Por Fabricio Duque
É com muita satisfação que
podemos “olhar” de forma inteligente e agradável “Gemma Bovary – A Vida Imita a
Arte”, da diretora Anne Fontaine (de "Nathalie X", "Coco Antes
de Chanel", "A Garota de Mônaco") com outros olhos, visto a
“enxurrada” de novos filmes franceses que tentam “descaradamente” repetir
fórmulas já ultrapassadas da cinematografia hollywoodiana. Nós sabemos que há
uma “unificação” mundial que busca a padronização da linguagem, principalmente
pela influência televisiva, que “usa e abusa” da edição em videoclipe,
mitigando silêncios e possíveis subentendimentos do espectador. Aqui, a
literatura clássica de “Madame Bovary”, a obra-prima de Gustave Flaubert
(1821-1880), “assalta” a contemporaneidade (nostálgica), que é transpassada por
uma narrativa de sutis detalhes atemporais (que se “desconectam” por músicas
atuais) . O humor francês típico (e “ranzinza”) de suas opiniões verdadeiras e
“sem papas na língua” também é corroborado (“parisienses chatos”, “equilíbrio e
tranquilidade já eram”, “os ingleses não matam os outros, são educados
demais”). A estrutura busca propositalmente o universo teatralizado dos
cenários estúdios (e suas gruas que percorrem caminhos como personagens) e
romanceado (pelo diário da personagem principal Gemma, por exemplo, uma mulher
entediada). A história é encenada, por “estímulos” pensativos adjetivados
(analisando personalidade e comportamento, sem os julgar – com uma perspicácia
sem tabus) das percepções de outro personagem, um padeiro que vê semelhante
entre o livro clássico e as novidades que acontecem em sua “realidade” (ações
quase em tempo pausado). Entre um casal francês conhecendo os novos moradores
(“imigrantes gastronômicos”, que vieram “por causa do vinho”) ingleses e acenos
singelos, acabou-se “com dez anos de tranquilidade sexual”. A “obsessão” ganha “vida”. A câmera aproxima
detalhes, traduzindo sensualidades naturais, bucolismo relaxante, ioga mágica e
humildade “como o trigo”. O roteiro objetiva confundir arquétipos, analogias e
paralelos com o “instinto dos cães” para fazer com que o espectador descubra junto
com o personagem os erros e acertos. O ponto alto do filme, como sempre, em
bons exemplos franceses, é o discurso (“Palavra socialista obscena”; “Uma
gueixa que passou muito tempo em Miami”, “O curry vai detonar o intestino dos
franceses”). Há um estrangeirismo se adaptando a novas culturas e
possibilidades de existências. Tudo é minimalista, autêntico e cria a
sinestesia da emoção à flor da pele quando “quer porque quer” aceitar a ideia
de que a história da vida privada real é exatamente a mesma do livro favorito
do “narrador personagem”, que ficou “chocado” ao lê-lo aos dezesseis anos.

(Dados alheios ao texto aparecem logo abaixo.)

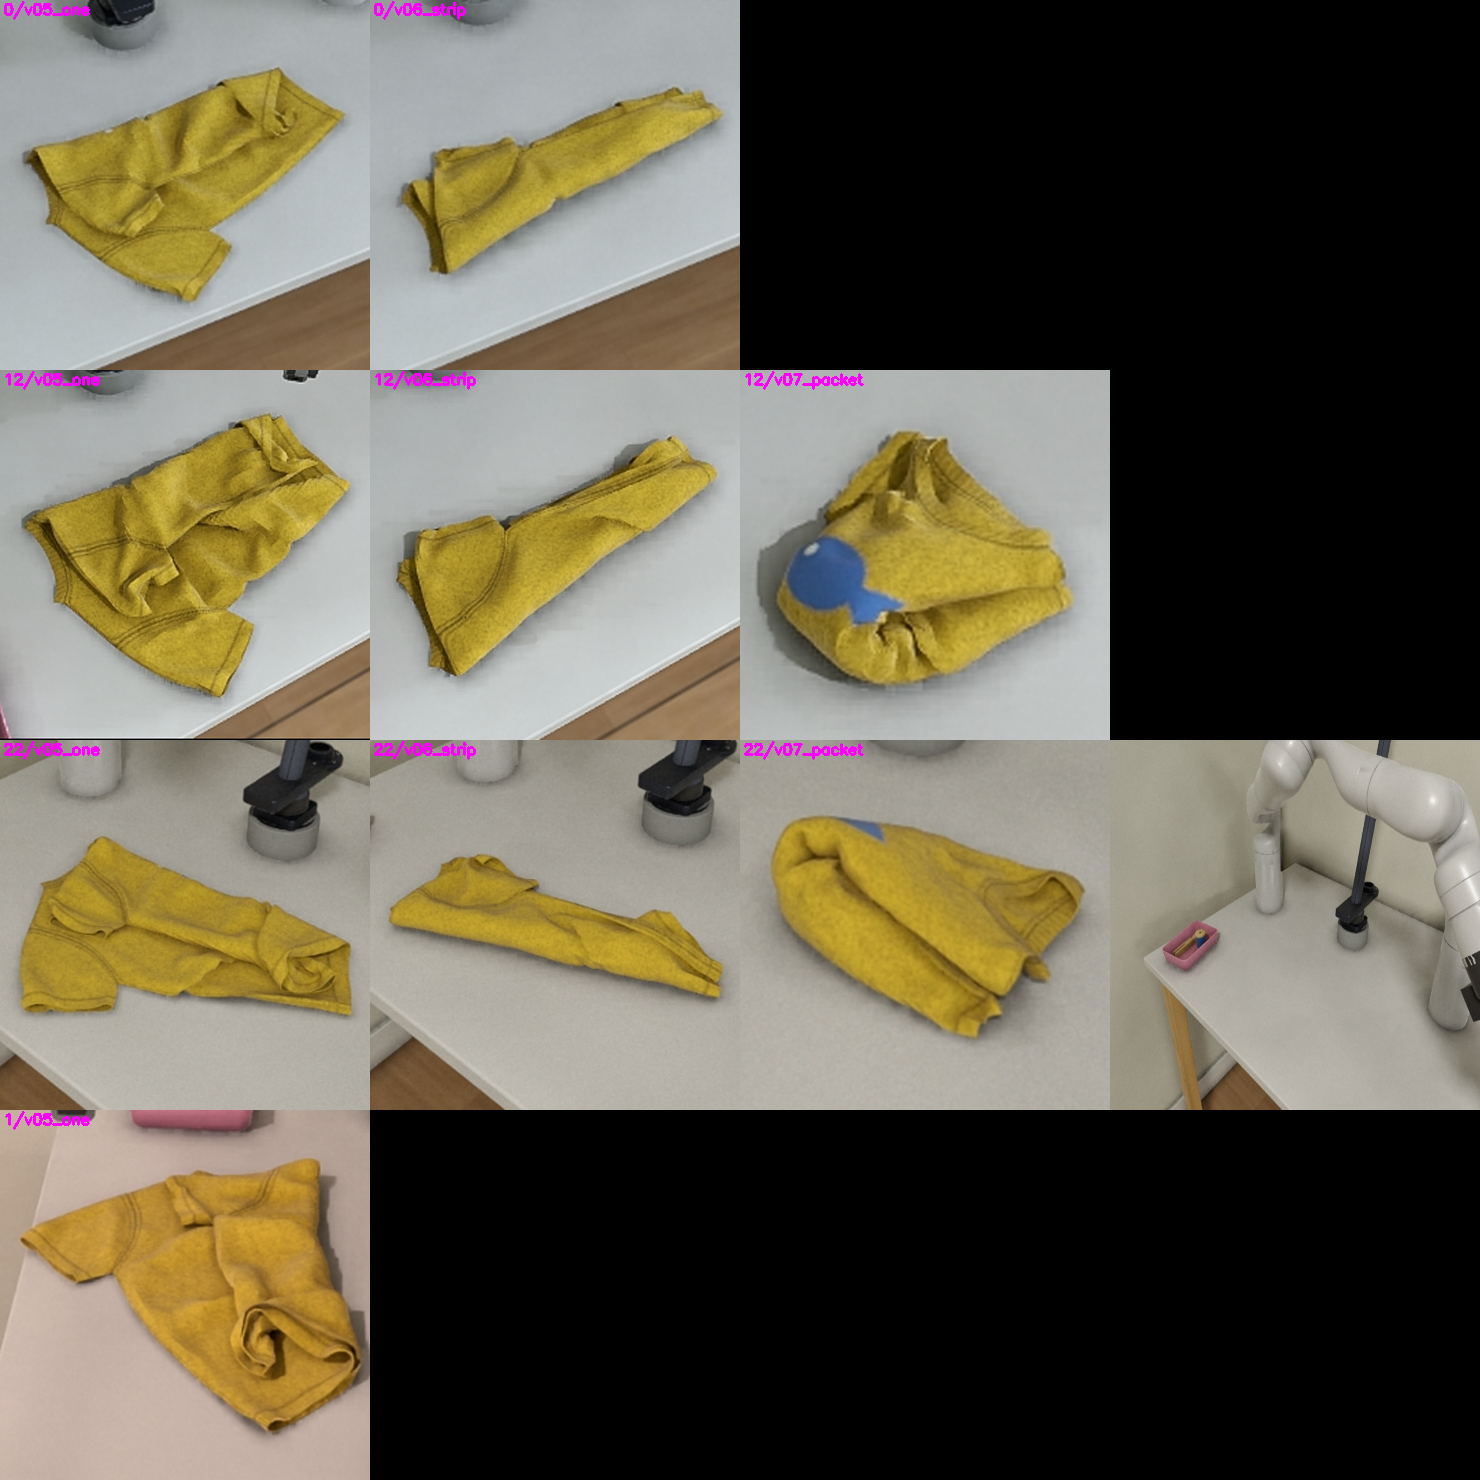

Assim, o “obcecado” comporta-se, de forma metalinguística, como um diretor de
um filme, alterando “roteiros” imaginários, participando da história e se
transportando à trama “deturpada”. É inevitável não referenciar a “Dentro de
Casa”, do cineasta François Ozón, por causa da próxima estrutura
cinematográfica narrativa, tampouco ao escritor Machado de Assis (Gemma Bovary
trai ou não trai?). “A vida imita a arte”, diz-se, entre inúmeros detalhes
incluídos que criam a “ponte” entre um universo a outro. Concluindo, o filme
acredita fielmente na inteligência de quem assiste, provando-se assim, por ‘a
mais b’, um clássico exemplo da cinematografia francesa, e muito se deve pelo
excelente ator Fabrice Luchini (sempre
impecável de “As Mulheres do Sexto Andar”, “Dentro de Casa”, “Potiche – Esposa
Troféu”) e por “continuar” (“seis meses depois”) com a “piada” ao “renovar” com
“novos vizinhos”. Tudo recomeça. Só que agora na Rússia. Definitivamente, temos
aqui um “tarado” dos romances. Recomendado.